Abstract

Over the past decades, the performance gap between the memory subsystem and compute capabilities continued to spread. However, scientific applications and simulations show increasing demand for both memory speed and capacity. To tackle these demands, new technologies such as high-bandwidth memory (HBM) or non-volatile memory (NVM) emerged, which are usually combined with classical DRAM. The resulting architecture is a heterogeneous memory system in which no single memory is “best”. HBM is smaller but offers higher bandwidth than DRAM, whereas NVM provides larger capacity than DRAM at a reasonable cost and less energy consumption.
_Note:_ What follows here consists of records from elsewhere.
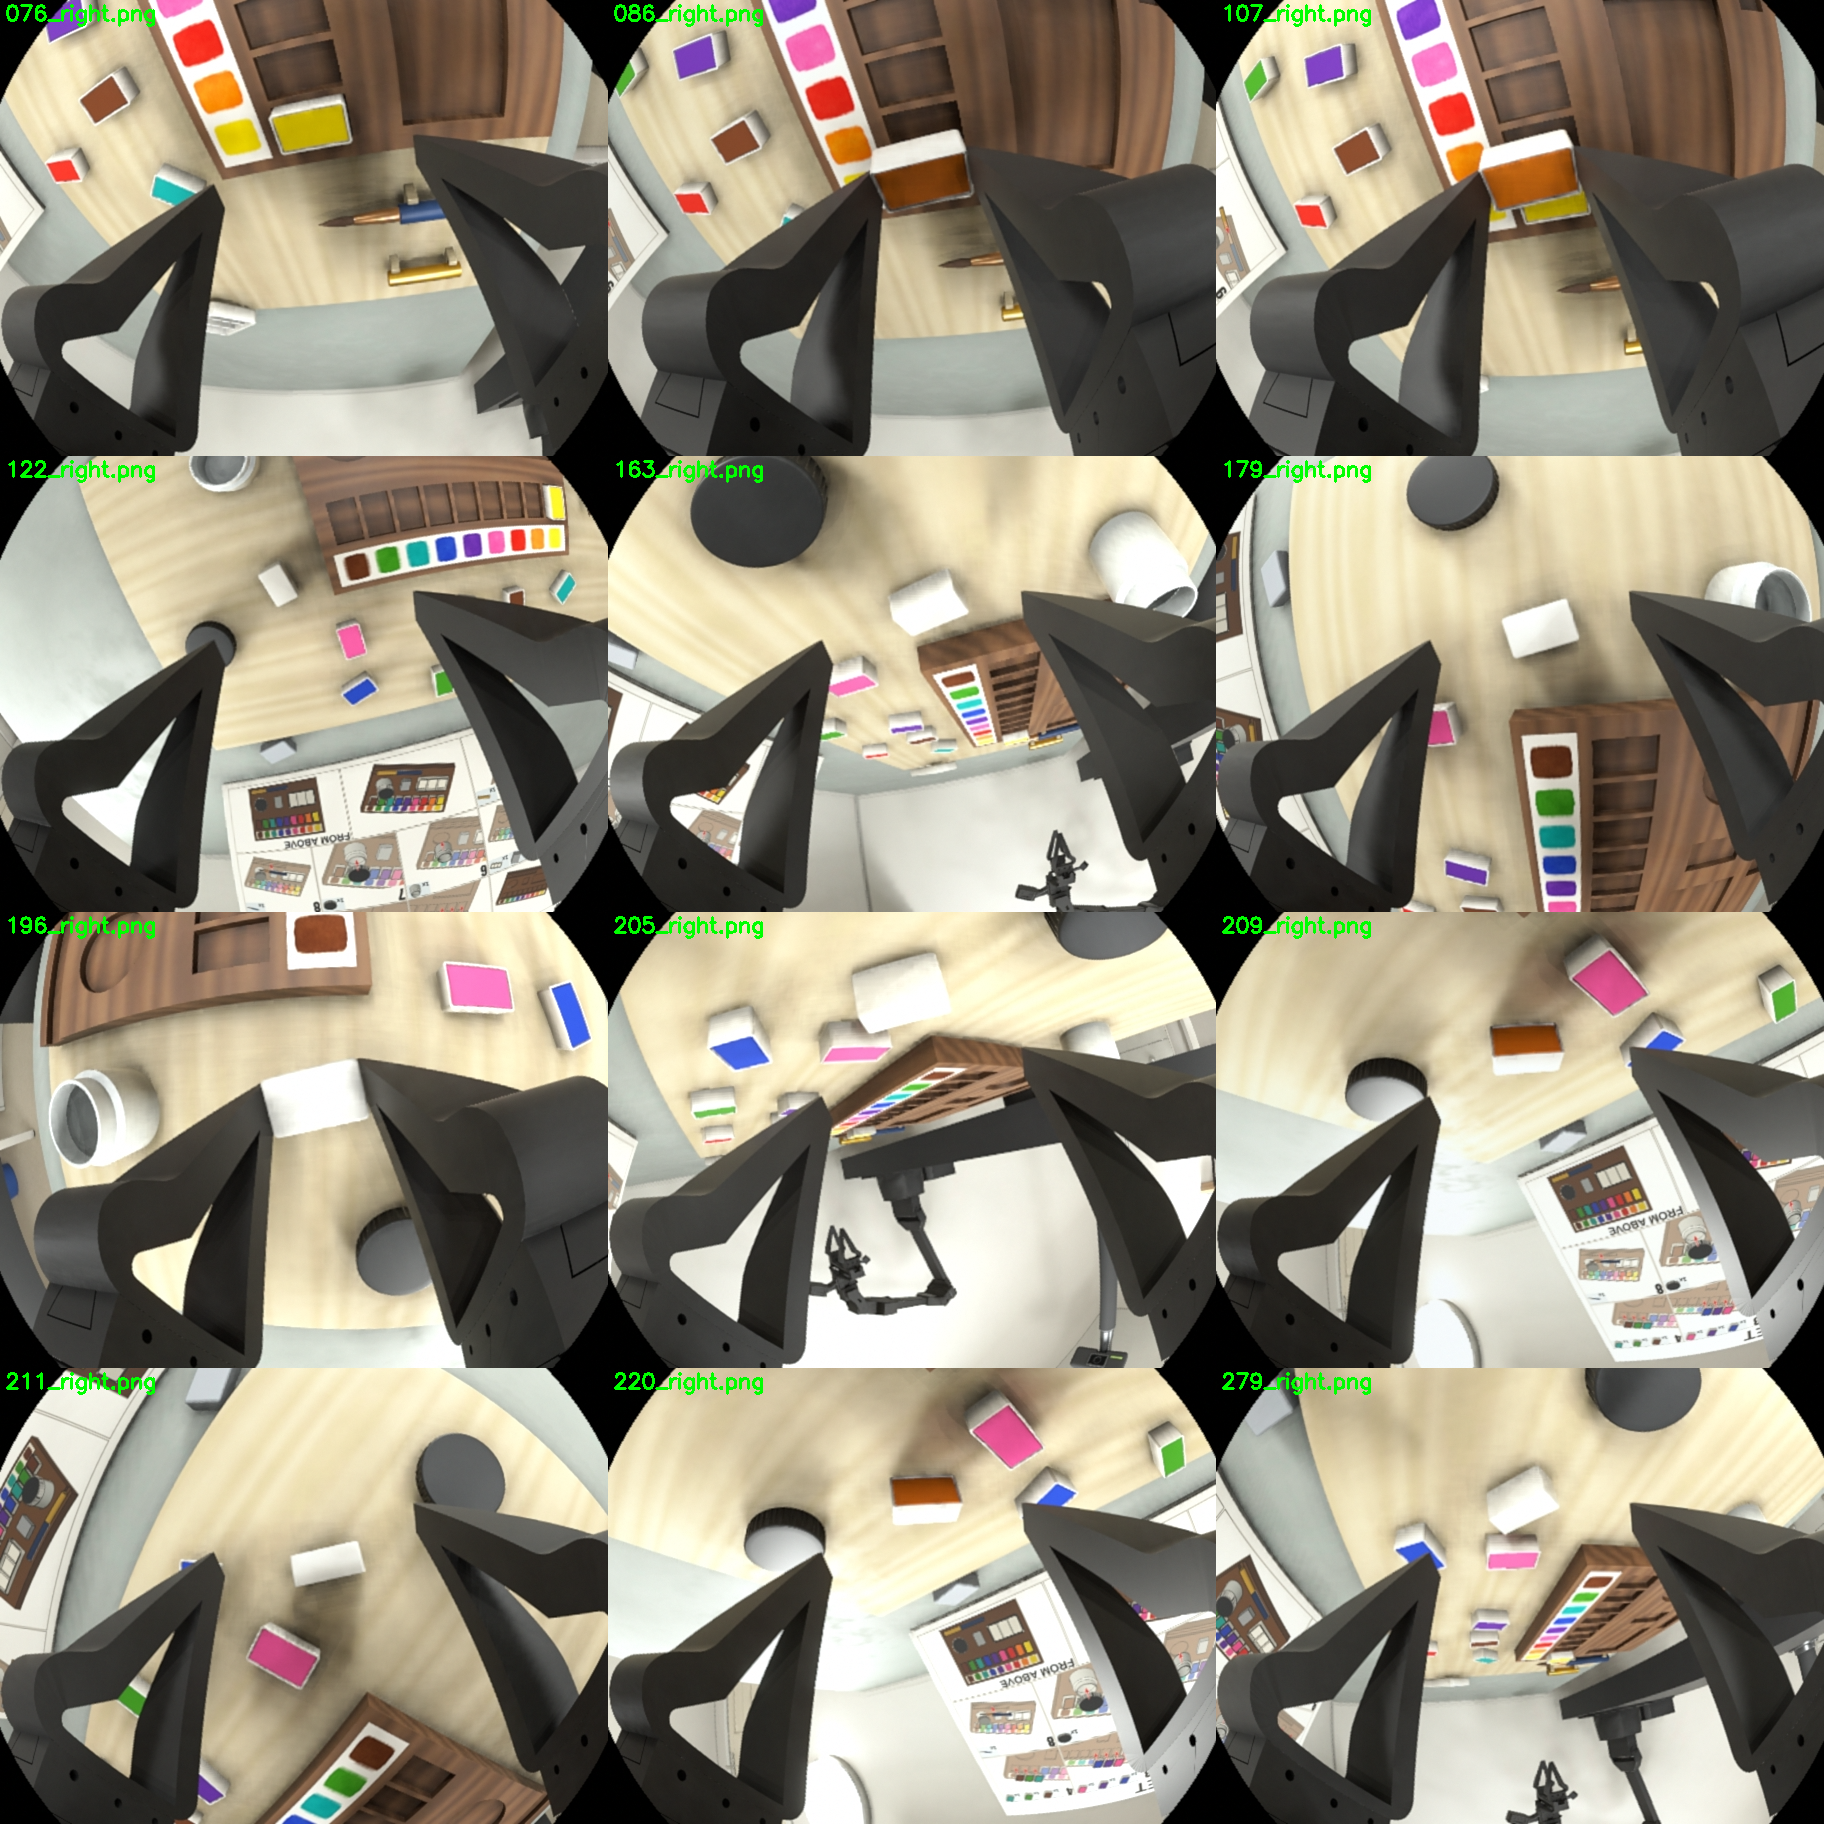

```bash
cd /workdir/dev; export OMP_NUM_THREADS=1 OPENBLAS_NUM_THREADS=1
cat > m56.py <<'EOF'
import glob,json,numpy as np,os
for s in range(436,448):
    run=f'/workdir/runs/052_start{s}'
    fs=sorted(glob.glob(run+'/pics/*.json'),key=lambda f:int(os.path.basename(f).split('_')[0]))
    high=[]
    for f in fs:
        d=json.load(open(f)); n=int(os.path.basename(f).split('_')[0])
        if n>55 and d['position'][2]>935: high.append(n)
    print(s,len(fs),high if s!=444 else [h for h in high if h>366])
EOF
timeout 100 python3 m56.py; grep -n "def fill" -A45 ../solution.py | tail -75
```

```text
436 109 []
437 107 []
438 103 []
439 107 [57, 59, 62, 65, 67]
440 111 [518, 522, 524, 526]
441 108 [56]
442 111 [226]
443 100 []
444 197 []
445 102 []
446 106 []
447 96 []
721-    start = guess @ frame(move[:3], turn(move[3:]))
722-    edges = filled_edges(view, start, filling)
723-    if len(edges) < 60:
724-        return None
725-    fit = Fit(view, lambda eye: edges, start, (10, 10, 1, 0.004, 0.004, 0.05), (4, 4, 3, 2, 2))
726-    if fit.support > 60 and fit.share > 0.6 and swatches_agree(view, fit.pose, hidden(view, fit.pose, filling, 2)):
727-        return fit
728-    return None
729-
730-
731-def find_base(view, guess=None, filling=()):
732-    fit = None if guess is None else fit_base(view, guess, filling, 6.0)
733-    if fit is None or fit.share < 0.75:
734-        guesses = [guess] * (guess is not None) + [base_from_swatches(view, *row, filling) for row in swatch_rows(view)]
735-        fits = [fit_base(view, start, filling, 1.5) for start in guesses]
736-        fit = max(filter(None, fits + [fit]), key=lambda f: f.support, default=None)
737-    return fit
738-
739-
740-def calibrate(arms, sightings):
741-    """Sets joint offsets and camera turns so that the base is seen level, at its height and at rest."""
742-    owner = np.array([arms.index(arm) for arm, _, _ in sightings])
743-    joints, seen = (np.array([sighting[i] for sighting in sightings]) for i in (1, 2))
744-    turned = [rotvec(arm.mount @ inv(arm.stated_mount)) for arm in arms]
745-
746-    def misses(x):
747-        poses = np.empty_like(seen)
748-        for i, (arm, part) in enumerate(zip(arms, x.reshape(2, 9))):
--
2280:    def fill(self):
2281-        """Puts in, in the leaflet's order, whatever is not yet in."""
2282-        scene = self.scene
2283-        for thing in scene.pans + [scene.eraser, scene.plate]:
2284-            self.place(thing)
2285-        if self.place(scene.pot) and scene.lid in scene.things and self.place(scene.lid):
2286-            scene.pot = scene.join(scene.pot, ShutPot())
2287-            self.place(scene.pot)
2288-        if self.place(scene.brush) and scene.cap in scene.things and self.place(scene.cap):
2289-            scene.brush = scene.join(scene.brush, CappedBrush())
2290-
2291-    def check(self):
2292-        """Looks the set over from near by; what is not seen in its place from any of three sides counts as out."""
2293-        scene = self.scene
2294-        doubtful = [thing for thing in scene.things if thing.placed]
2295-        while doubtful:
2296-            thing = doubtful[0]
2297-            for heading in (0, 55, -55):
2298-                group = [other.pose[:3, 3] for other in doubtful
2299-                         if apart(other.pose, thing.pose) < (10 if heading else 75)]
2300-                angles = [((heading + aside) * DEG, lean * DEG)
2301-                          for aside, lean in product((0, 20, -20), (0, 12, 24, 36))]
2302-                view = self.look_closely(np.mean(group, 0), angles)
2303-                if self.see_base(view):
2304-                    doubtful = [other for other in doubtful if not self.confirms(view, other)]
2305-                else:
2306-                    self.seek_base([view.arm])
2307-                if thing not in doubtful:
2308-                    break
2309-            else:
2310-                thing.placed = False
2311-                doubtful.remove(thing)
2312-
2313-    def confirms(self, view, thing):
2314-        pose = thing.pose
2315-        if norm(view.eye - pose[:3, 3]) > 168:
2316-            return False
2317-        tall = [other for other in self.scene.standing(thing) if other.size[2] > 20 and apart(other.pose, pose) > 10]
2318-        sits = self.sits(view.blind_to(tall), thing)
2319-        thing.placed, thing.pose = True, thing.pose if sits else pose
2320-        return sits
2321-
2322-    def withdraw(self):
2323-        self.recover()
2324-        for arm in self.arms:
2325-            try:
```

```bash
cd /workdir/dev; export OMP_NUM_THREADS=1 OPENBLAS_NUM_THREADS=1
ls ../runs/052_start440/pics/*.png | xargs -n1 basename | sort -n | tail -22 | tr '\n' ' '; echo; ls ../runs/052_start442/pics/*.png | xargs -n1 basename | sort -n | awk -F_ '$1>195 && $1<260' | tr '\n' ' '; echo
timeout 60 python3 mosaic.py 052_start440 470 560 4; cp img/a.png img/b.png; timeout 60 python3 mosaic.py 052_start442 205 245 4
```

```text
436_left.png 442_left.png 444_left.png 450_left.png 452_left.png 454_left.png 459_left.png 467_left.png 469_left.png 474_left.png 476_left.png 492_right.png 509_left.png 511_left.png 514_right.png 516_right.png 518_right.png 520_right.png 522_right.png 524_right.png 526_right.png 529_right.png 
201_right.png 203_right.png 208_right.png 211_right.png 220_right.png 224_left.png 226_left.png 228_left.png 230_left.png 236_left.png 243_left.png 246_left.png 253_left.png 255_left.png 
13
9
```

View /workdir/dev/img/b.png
Despite that, in several cases, DRAM still offers the best latency out of all three technologies.In order to use different kinds of memory, applications typically have to be modified to a great extent. Consequently, vendor-agnostic solutions are desirable. First, they should offer the functionality to identify kinds of memory, and second, to allocate data on it. In addition, because memory capacities may be limited, decisions about data placement regarding the different memory kinds have to be made. Finally, in making these decisions, changes over time in data that is accessed, and the actual access pattern, should be considered for initial data placement and be respected in data migration at run-time.In this paper, we introduce a new methodology that aims to provide portable tools and methods for managing data placement in systems with heterogeneous memory. Our approach allows programmers to provide traits (hints) for allocations that describe how data is used and accessed. Combined with characteristics of the platforms’ memory subsystem, these traits are exploited by heuristics to decide where to place data items. We also discuss methodologies for analyzing and identifying memory access characteristics of existing applications, and for recommending allocation traits.In our evaluation, we conduct experiments with several kernels and two proxy applications on Intel Knights Landing (HBM + DRAM) and Intel Ice Lake with Intel Optane DC Persistent Memory (DRAM + NVM) systems. We demonstrate that our methodology can bridge the performance gap between slow and fast memory by applying heuristics for initial data placement.